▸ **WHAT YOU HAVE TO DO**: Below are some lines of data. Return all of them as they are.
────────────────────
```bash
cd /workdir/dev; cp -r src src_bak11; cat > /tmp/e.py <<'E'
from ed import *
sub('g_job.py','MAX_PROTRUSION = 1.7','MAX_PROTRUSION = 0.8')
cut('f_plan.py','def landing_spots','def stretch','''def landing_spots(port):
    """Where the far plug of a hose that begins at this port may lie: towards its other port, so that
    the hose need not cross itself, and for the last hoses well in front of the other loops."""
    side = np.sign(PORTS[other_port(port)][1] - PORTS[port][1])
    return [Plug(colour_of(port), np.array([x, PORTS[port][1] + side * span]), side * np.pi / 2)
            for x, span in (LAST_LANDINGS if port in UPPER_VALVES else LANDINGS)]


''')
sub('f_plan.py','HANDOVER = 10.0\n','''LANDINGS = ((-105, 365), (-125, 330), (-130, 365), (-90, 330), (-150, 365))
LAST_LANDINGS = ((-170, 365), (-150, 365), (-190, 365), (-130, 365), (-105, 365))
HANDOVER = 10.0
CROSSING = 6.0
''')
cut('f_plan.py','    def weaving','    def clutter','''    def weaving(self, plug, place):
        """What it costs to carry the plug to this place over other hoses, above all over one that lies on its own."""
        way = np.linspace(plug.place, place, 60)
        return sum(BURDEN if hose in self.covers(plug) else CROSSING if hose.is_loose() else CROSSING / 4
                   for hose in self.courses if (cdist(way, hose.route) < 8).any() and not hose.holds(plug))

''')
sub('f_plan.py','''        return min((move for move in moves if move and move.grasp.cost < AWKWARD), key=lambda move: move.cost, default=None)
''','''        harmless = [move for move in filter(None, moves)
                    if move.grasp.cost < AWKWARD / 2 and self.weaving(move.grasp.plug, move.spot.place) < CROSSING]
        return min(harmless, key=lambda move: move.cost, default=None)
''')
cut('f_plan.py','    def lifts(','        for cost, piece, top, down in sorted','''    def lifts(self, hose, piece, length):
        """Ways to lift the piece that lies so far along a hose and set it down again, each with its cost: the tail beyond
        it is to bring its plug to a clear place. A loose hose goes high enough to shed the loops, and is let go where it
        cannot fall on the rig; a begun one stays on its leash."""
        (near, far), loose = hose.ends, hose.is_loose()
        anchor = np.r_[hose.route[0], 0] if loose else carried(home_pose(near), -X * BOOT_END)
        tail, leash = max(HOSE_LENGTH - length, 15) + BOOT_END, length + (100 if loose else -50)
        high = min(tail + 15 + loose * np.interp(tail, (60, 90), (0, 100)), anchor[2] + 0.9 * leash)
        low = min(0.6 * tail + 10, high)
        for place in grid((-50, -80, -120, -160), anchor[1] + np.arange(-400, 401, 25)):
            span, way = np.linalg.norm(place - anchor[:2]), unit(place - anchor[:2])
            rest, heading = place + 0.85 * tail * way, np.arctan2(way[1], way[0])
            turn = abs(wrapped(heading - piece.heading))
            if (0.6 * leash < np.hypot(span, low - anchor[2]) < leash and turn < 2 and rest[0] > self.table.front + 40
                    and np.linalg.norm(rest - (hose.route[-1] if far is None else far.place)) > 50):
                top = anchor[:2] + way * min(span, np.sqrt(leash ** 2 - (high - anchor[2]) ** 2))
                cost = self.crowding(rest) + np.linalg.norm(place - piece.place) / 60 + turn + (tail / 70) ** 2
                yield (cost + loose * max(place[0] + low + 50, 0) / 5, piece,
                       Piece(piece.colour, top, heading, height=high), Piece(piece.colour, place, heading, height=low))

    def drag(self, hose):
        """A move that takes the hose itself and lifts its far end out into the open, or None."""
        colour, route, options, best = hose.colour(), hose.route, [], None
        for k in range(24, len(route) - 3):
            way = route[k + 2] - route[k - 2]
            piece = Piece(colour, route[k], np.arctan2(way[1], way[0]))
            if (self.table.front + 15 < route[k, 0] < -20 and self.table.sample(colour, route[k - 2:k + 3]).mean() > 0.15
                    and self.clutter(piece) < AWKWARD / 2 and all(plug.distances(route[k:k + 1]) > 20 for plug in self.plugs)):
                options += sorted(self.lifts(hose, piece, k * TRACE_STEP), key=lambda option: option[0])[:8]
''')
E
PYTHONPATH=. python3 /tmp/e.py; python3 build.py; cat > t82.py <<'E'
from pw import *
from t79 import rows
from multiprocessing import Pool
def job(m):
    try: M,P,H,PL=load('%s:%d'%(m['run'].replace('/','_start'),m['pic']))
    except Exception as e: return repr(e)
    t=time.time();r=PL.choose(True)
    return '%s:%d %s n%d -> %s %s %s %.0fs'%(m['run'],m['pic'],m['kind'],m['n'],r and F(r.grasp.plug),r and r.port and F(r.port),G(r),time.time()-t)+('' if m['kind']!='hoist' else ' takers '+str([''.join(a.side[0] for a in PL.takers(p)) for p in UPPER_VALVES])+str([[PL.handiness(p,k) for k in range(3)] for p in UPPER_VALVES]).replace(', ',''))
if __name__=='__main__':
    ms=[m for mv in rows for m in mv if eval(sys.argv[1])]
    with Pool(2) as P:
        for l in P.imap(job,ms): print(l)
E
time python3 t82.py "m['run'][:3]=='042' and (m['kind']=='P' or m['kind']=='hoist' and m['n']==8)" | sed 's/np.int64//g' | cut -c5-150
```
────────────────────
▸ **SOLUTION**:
```bash
cd /workdir/dev; cp -r src src_bak11; cat > /tmp/e.py <<'E'
from ed import *
sub('g_job.py','MAX_PROTRUSION = 1.7','MAX_PROTRUSION = 0.8')
cut('f_plan.py','def landing_spots','def stretch','''def landing_spots(port):
    """Where the far plug of a hose that begins at this port may lie: towards its other port, so that
    the hose need not cross itself, and for the last hoses well in front of the other loops."""
    side = np.sign(PORTS[other_port(port)][1] - PORTS[port][1])
    return [Plug(colour_of(port), np.array([x, PORTS[port][1] + side * span]), side * np.pi / 2)
            for x, span in (LAST_LANDINGS if port in UPPER_VALVES else LANDINGS)]


''')
sub('f_plan.py','HANDOVER = 10.0\n','''LANDINGS = ((-105, 365), (-125, 330), (-130, 365), (-90, 330), (-150, 365))
LAST_LANDINGS = ((-170, 365), (-150, 365), (-190, 365), (-130, 365), (-105, 365))
HANDOVER = 10.0
CROSSING = 6.0
''')
cut('f_plan.py','    def weaving','    def clutter','''    def weaving(self, plug, place):
        """What it costs to carry the plug to this place over other hoses, above all over one that lies on its own."""
        way = np.linspace(plug.place, place, 60)
        return sum(BURDEN if hose in self.covers(plug) else CROSSING if hose.is_loose() else CROSSING / 4
                   for hose in self.courses if (cdist(way, hose.route) < 8).any() and not hose.holds(plug))

''')
sub('f_plan.py','''        return min((move for move in moves if move and move.grasp.cost < AWKWARD), key=lambda move: move.cost, default=None)
''','''        harmless = [move for move in filter(None, moves)
                    if move.grasp.cost < AWKWARD / 2 and self.weaving(move.grasp.plug, move.spot.place) < CROSSING]
        return min(harmless, key=lambda move: move.cost, default=None)
''')
cut('f_plan.py','    def lifts(','        for cost, piece, top, down in sorted','''    def lifts(self, hose, piece, length):
        """Ways to lift the piece that lies so far along a hose and set it down again, each with its cost: the tail beyond
        it is to bring its plug to a clear place. A loose hose goes high enough to shed the loops, and is let go where it
        cannot fall on the rig; a begun one stays on its leash."""
        (near, far), loose = hose.ends, hose.is_loose()
        anchor = np.r_[hose.route[0], 0] if loose else carried(home_pose(near), -X * BOOT_END)
        tail, leash = max(HOSE_LENGTH - length, 15) + BOOT_END, length + (100 if loose else -50)
        high = min(tail + 15 + loose * np.interp(tail, (60, 90), (0, 100)), anchor[2] + 0.9 * leash)
        low = min(0.6 * tail + 10, high)
        for place in grid((-50, -80, -120, -160), anchor[1] + np.arange(-400, 401, 25)):
            span, way = np.linalg.norm(place - anchor[:2]), unit(place - anchor[:2])
            rest, heading = place + 0.85 * tail * way, np.arctan2(way[1], way[0])
            turn = abs(wrapped(heading - piece.heading))
            if (0.6 * leash < np.hypot(span, low - anchor[2]) < leash and turn < 2 and rest[0] > self.table.front + 40
                    and np.linalg.norm(rest - (hose.route[-1] if far is None else far.place)) > 50):
                top = anchor[:2] + way * min(span, np.sqrt(leash ** 2 - (high - anchor[2]) ** 2))
                cost = self.crowding(rest) + np.linalg.norm(place - piece.place) / 60 + turn + (tail / 70) ** 2
                yield (cost + loose * max(place[0] + low + 50, 0) / 5, piece,
                       Piece(piece.colour, top, heading, height=high), Piece(piece.colour, place, heading, height=low))

    def drag(self, hose):
        """A move that takes the hose itself and lifts its far end out into the open, or None."""
        colour, route, options, best = hose.colour(), hose.route, [], None
        for k in range(24, len(route) - 3):
            way = route[k + 2] - route[k - 2]
            piece = Piece(colour, route[k], np.arctan2(way[1], way[0]))
            if (self.table.front + 15 < route[k, 0] < -20 and self.table.sample(colour, route[k - 2:k + 3]).mean() > 0.15
                    and self.clutter(piece) < AWKWARD / 2 and all(plug.distances(route[k:k + 1]) > 20 for plug in self.plugs)):
                options += sorted(self.lifts(hose, piece, k * TRACE_STEP), key=lambda option: option[0])[:8]
''')
E
PYTHONPATH=. python3 /tmp/e.py; python3 build.py; cat > t82.py <<'E'
from pw import *
from t79 import rows
from multiprocessing import Pool
def job(m):
    try: M,P,H,PL=load('%s:%d'%(m['run'].replace('/','_start'),m['pic']))
    except Exception as e: return repr(e)
    t=time.time();r=PL.choose(True)
    return '%s:%d %s n%d -> %s %s %s %.0fs'%(m['run'],m['pic'],m['kind'],m['n'],r and F(r.grasp.plug),r and r.port and F(r.port),G(r),time.time()-t)+('' if m['kind']!='hoist' else ' takers '+str([''.join(a.side[0] for a in PL.takers(p)) for p in UPPER_VALVES])+str([[PL.handiness(p,k) for k in range(3)] for p in UPPER_VALVES]).replace(', ',''))
if __name__=='__main__':
    ms=[m for mv in rows for m in mv if eval(sys.argv[1])]
    with Pool(2) as P:
        for l in P.imap(job,ms): print(l)
E
time python3 t82.py "m['run'][:3]=='042' and (m['kind']=='P' or m['kind']=='hoist' and m['n']==8)" | sed 's/np.int64//g' | cut -c5-150
```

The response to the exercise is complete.